The Trump administration has transferred hundreds of immigrants to El Salvador even as a federal judge issued an order temporarily barring the deportations under an 18th century wartime declaration targeting Venezuelan gang members, officials said Sunday. Flights were in the air at the time of the ruling.
US District Judge James E. Boasberg issued an order Saturday blocking the deportations but lawyers told him there were already two planes with immigrants in the air — one headed for El Salvador, the other for Honduras. Boasberg verbally ordered the planes be turned around, but they apparently were not and he did not include the directive in his written order.
“Oopsie…Too late,” Salvadoran President Nayib Bukele, a Trump ally who agreed to house about 300 immigrants for a year at a cost of $6 million in his country’s prisons, wrote on the social media site X above an article about Boasberg’s ruling. That post was recirculated by White House communications director Steven Cheung.
Secretary of State Marco Rubio, who negotiated an earlier deal with Bukele to house immigrants, posted on the site: “We sent over 250 alien enemy members of Tren de Aragua which El Salvador has agreed to hold in their very good jails at a fair price that will also save our taxpayer dollars.”
Steve Vladeck, a professor at the Georgetown University Law Center, said that Boasberg’s verbal directive to turn around the planes was not technically part of his final order but that the Trump administration clearly violated the “spirit” of it.
“This just incentivizes future courts to be hyper specific in their orders and not give the government any wiggle room,” Vladeck said.

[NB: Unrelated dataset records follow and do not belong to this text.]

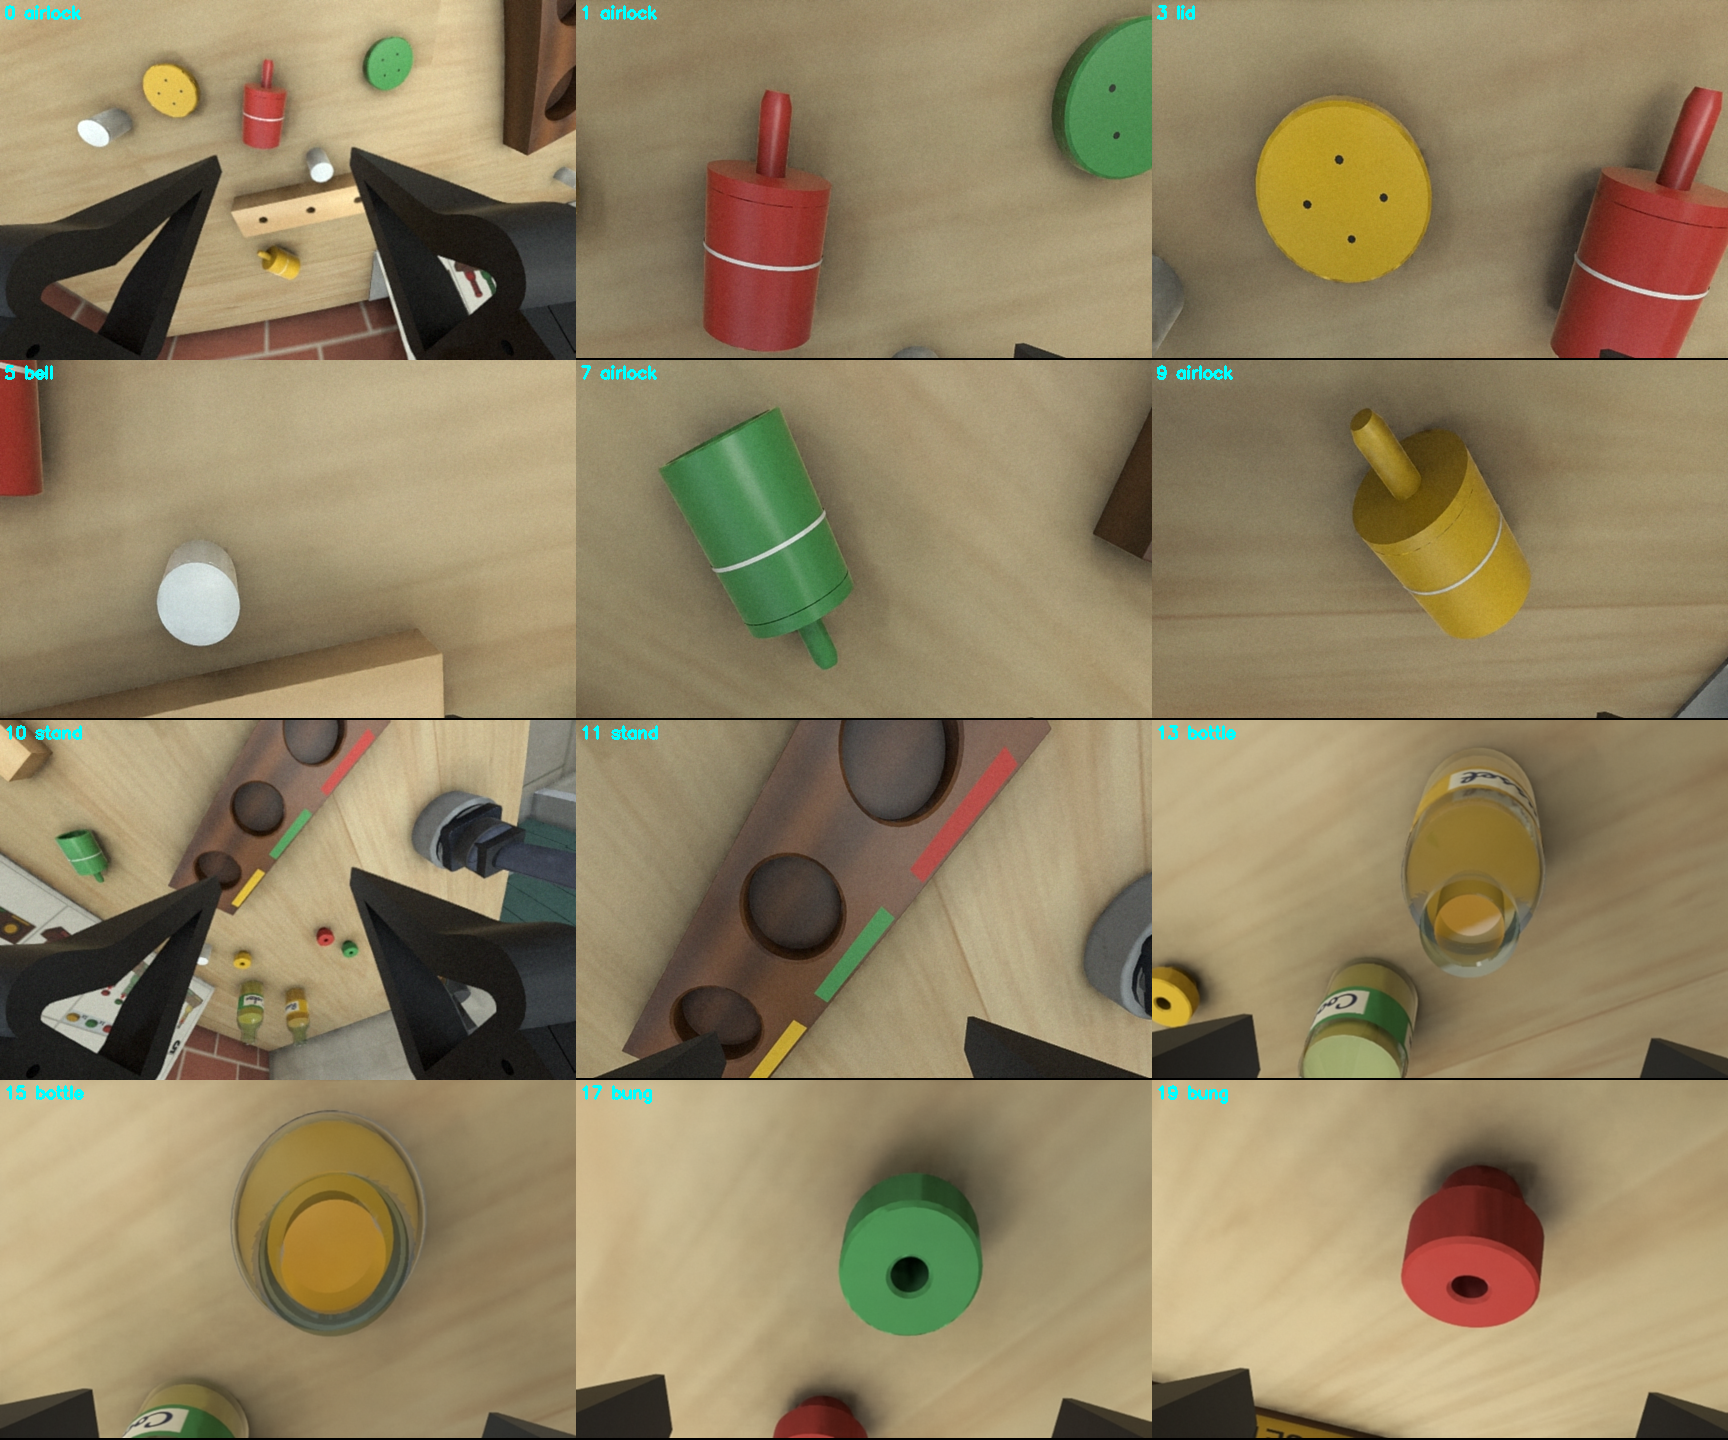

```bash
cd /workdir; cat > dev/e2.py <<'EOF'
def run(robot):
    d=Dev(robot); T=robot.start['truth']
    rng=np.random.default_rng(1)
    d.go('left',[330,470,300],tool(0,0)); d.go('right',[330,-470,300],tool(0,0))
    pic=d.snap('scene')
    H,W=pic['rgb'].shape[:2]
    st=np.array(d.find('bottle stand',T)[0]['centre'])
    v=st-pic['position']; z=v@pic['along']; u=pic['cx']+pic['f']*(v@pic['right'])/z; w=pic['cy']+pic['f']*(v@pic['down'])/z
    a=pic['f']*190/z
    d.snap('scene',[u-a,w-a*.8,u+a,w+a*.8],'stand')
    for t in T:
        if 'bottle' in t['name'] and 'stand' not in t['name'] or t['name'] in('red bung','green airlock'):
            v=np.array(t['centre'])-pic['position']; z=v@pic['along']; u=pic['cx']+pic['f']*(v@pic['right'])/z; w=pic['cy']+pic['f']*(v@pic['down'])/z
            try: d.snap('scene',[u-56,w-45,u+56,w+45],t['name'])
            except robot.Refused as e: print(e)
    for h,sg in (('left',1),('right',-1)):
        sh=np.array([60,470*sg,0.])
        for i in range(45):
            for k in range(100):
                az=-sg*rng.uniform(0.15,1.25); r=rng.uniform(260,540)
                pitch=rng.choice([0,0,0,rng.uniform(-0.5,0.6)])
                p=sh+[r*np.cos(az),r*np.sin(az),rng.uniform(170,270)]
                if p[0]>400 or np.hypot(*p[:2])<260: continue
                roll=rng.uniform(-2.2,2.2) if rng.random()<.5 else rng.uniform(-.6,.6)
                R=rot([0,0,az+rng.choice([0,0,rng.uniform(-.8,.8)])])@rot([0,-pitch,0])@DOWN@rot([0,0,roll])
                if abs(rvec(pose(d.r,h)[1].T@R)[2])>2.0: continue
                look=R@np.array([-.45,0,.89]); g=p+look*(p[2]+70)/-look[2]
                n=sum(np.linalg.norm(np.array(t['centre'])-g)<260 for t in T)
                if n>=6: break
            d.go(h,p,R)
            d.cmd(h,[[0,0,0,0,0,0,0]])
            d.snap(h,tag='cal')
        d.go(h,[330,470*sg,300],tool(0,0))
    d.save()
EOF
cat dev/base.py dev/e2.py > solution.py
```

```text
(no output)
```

The Department of Justice in court papers filed Sunday said some immigrants were already out of the country by the time the hold was issued Sunday night. The department added that it has appealed the order and would use other laws for deportations in coming days if the appeal is not successful.
The immigrants were deported after Trump’s declaration of the Alien Enemies Act of 1798, which has been used only three times in US history.
The law, invoked during the War of 1812 and World Wars I and II, requires a president to declare the United States is at war, giving him extraordinary powers to detain or remove foreigners who otherwise would have protections under immigration or criminal laws. It was last used to justify the detention of Japanese-American civilians during World War II.
A Justice Department spokesperson on Sunday referred to an earlier statement from Attorney General Pam Bondi blasting Boasberg’s ruling and didn’t immediately answer questions about whether the administration ignored the court’s order.
Venezuela’s government in a statement Sunday rejected the use of Trump’s declaration of the law, characterizing it as evocative of “the darkest episodes in human history, from slavery to the horror of the Nazi concentration camps.”
Tren de Aragua originated in an infamously lawless prison in the central state of Aragua and accompanied an exodus of millions of Venezuelans, the overwhelming majority of whom were seeking better living conditions after their nation’s economy came undone last decade. Trump seized on the gang during his campaign to paint misleading pictures of communities that he contended were “taken over” by what were actually a handful of lawbreakers.
The Trump administration has not identified the immigrants deported, provided any evidence they are in fact members of Tren de Aragua or that they committed any crimes in the United States. It did also send two top members of the Salvadoran MS-13 gang to El Salvador who had been arrested in the United States.
Video released by El Salvador’s government Sunday showed men exiting airplanes into an airport tarmac lined by officers in riot gear. The men, who had their hands and ankles shackled, struggled to walk as officers pushed their heads down to have them bend down at the waist.
The video also showed the men being transported to prison in a large convoy of buses guarded by police and military vehicles and at least one helicopter. The men were shown kneeling on the ground as their heads were shaved before they changed into the prison’s all-white uniform – knee-length shorts, T-shirt, socks and rubber clogs – and placed in cells.
The immigrants were taken to the notorious CECOT facility, the centerpiece of Bukele’s push to pacify his once violence-wracked country through tough police measures and limits on basic rights
The Trump administration said the president actually signed the proclamation contending Tren de Aragua was invading the United States Friday night but didn’t announce it until Saturday afternoon. Immigration lawyers said that, late Friday, they noticed Venezuelans who otherwise couldn’t be deported under immigration law being moved to Texas for deportation flights. They began to file lawsuits to halt the transfers.
“Basically any Venezuelan citizen in the US may be removed on pretext of belonging to Tren de Aragua, with no chance at defense,” Adam Isacson of the Washington Office for Latin America, a human rights group, warned on X.
The litigation that led to the hold on deportations was filed on behalf of five Venezuelans held in Texas who lawyers said were concerned they’d be falsely accused of being members of the gang. Once the act is invoked, they warned, Trump could simply declare anyone a Tren de Aragua member and remove them from the country.
Boasberg barred those Venezuelans’ deportations Saturday morning when the suit was filed, but only broadened it to all people in federal custody who could be targeted by the act after his afternoon hearing. He noted that the law has never before been used outside of a congressionally-declared war and that plaintiffs may successfully argue Trump exceeded his legal authority in invoking it.
The bar on deportations stands for up to 14 days and the immigrants will remain in federal custody during that time. Boasberg has scheduled a hearing Friday to hear additional arguments in the case.
He said he had to act because the immigrants whose deportations may actually violate the US Constitution deserved a chance to have their pleas heard in court.
“Once they’re out of the country,” Boasberg said, “there’s little I could do.”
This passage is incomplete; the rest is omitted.